A Carta da Era Digital consiste em 21 princípios, que abrangem a vida do cidadão no ciberespaço. Inclui direitos que vão desde o “direito ao esquecimento“ ao direito à proteção contra geolocalização abusiva. Eis algumas respostas a dúvidas que se têm levantado, principalmente aquelas relativas ao polémico artigo 6º:

Quem criou a lei e quem a aprovou?
O PS foi o primeiro partido a entregar um projeto, em julho de 2020. Seguiu–se o PAN, já em setembro do ano passado. Numa primeira votação na generalidade, a 2 de outubro de 2020, antes de os projetos baixarem à Comissão Parlamentar de Assuntos Constitucionais, estiveram a favor o PS, o PAN e a deputada não inscrita Joacine Katar Moreira. As outras bancadas e a deputada não inscrita Cristina Rodrigues abstiveram-se. Já o Chega e o Iniciativa Liberal votaram contra. Depois, a 8 de abril de 2021, na votação final global, todos estiveram de acordo, à exceção do PCP, do PEV, do Chega e do Iniciativa Liberal, que se abstiveram.

Qual o motivo de vários protestos contra esta lei?
Um dos seus artigos, o 6º, que prevê que os conteúdos na internet possam ser fiscalizados, bastando uma denúncia. É à ERC – Entidade Reguladora para a Comunicação Social que irá competir essa fiscalização. Paralelamente, o Estado reconhece às entidades de utilidade pública do setor, como, por exemplo, a Associação das Rádios de Inspiração Cristã, a possibilidade de atribuírem um selo de autenticação a estruturas que façam a monitorização da desinformação – os denominados fact-checkers.
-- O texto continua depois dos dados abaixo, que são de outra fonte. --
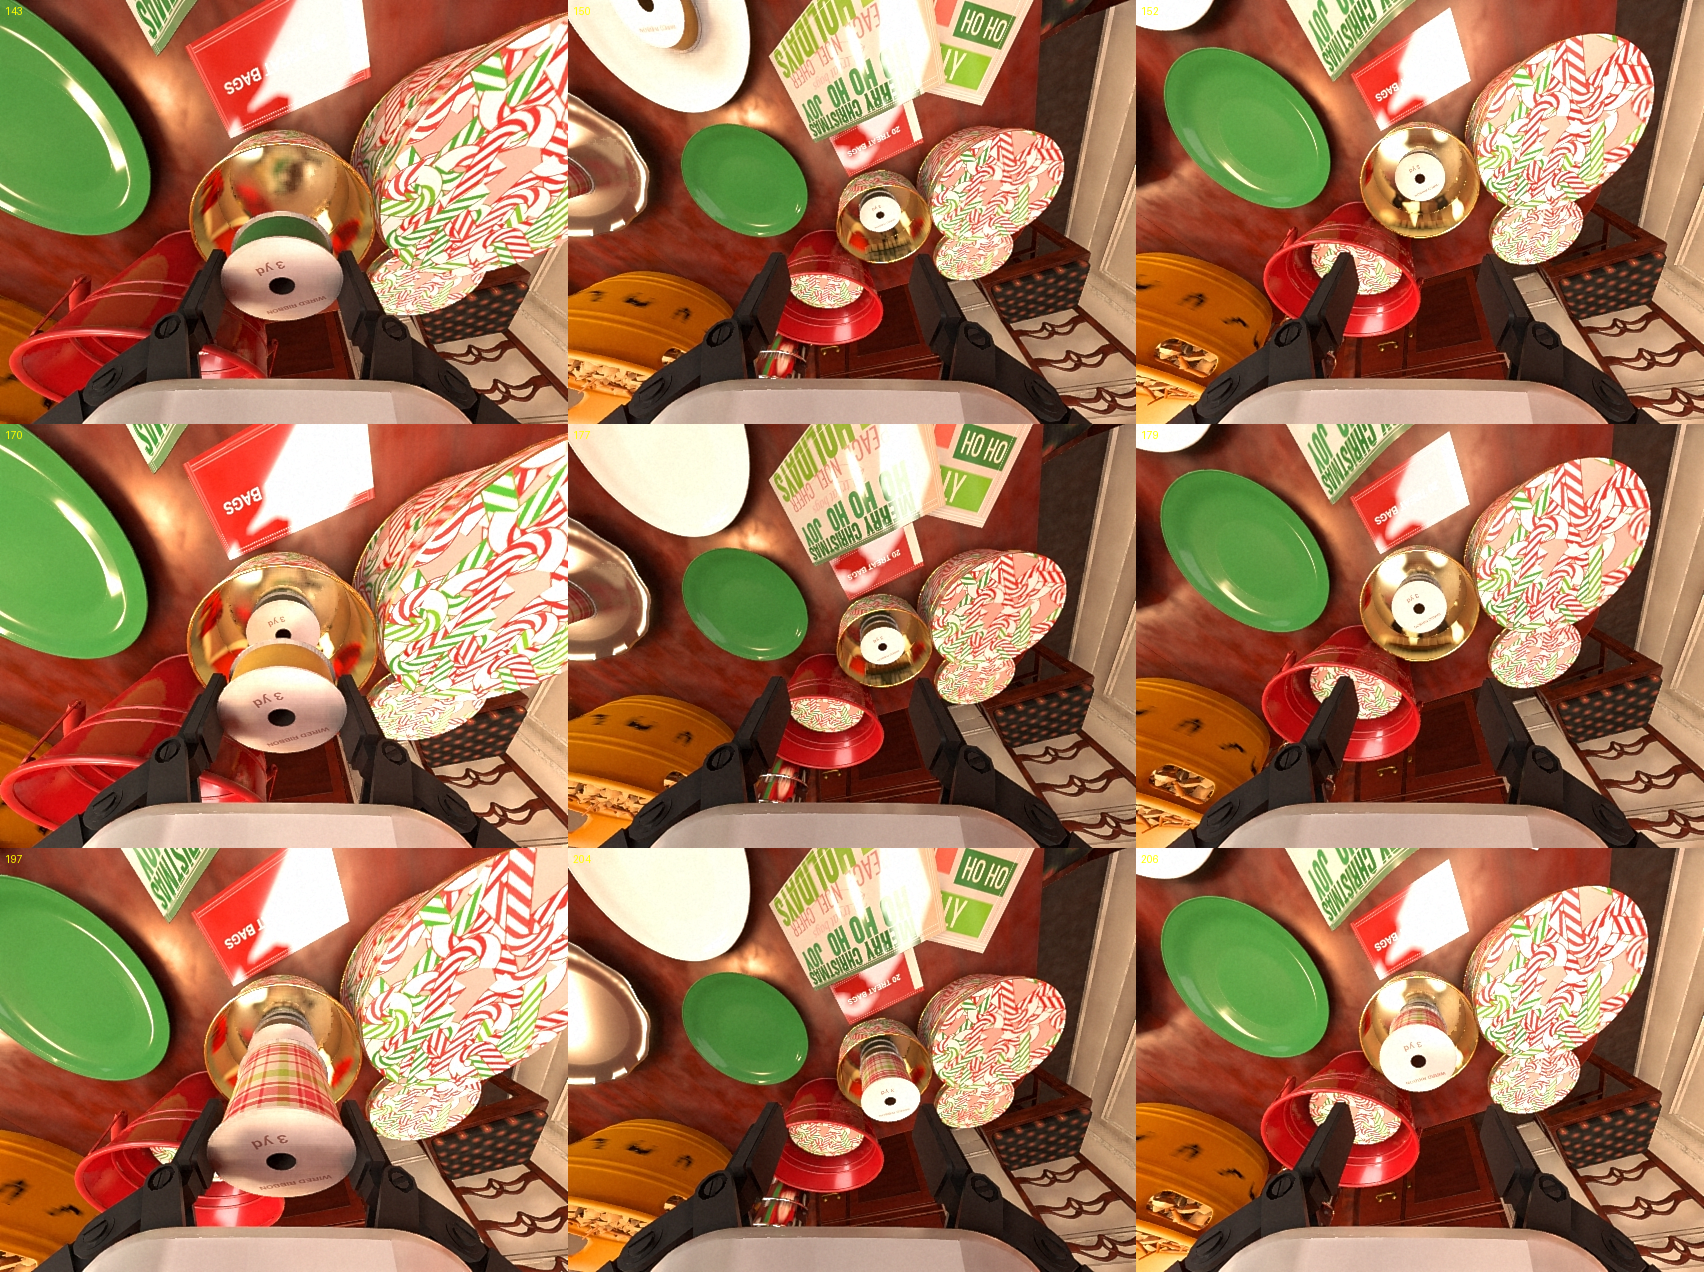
Os benefícios fiscais para estas entidades e estruturas previstos na lei não vão além daqueles de que já usufruem.

Quando entra em vigor?
Em meados de julho, quando perfizerem 60 dias sobre a publicação da lei em Diário da República. Entretanto, tem 180 dias para ser regulamentada, sendo que o texto já foi entregue. O Iniciativa Liberal anunciou que vai pedir a alteração da lei. No PS, também há quem já tenha mostrado disponibilidade para tal.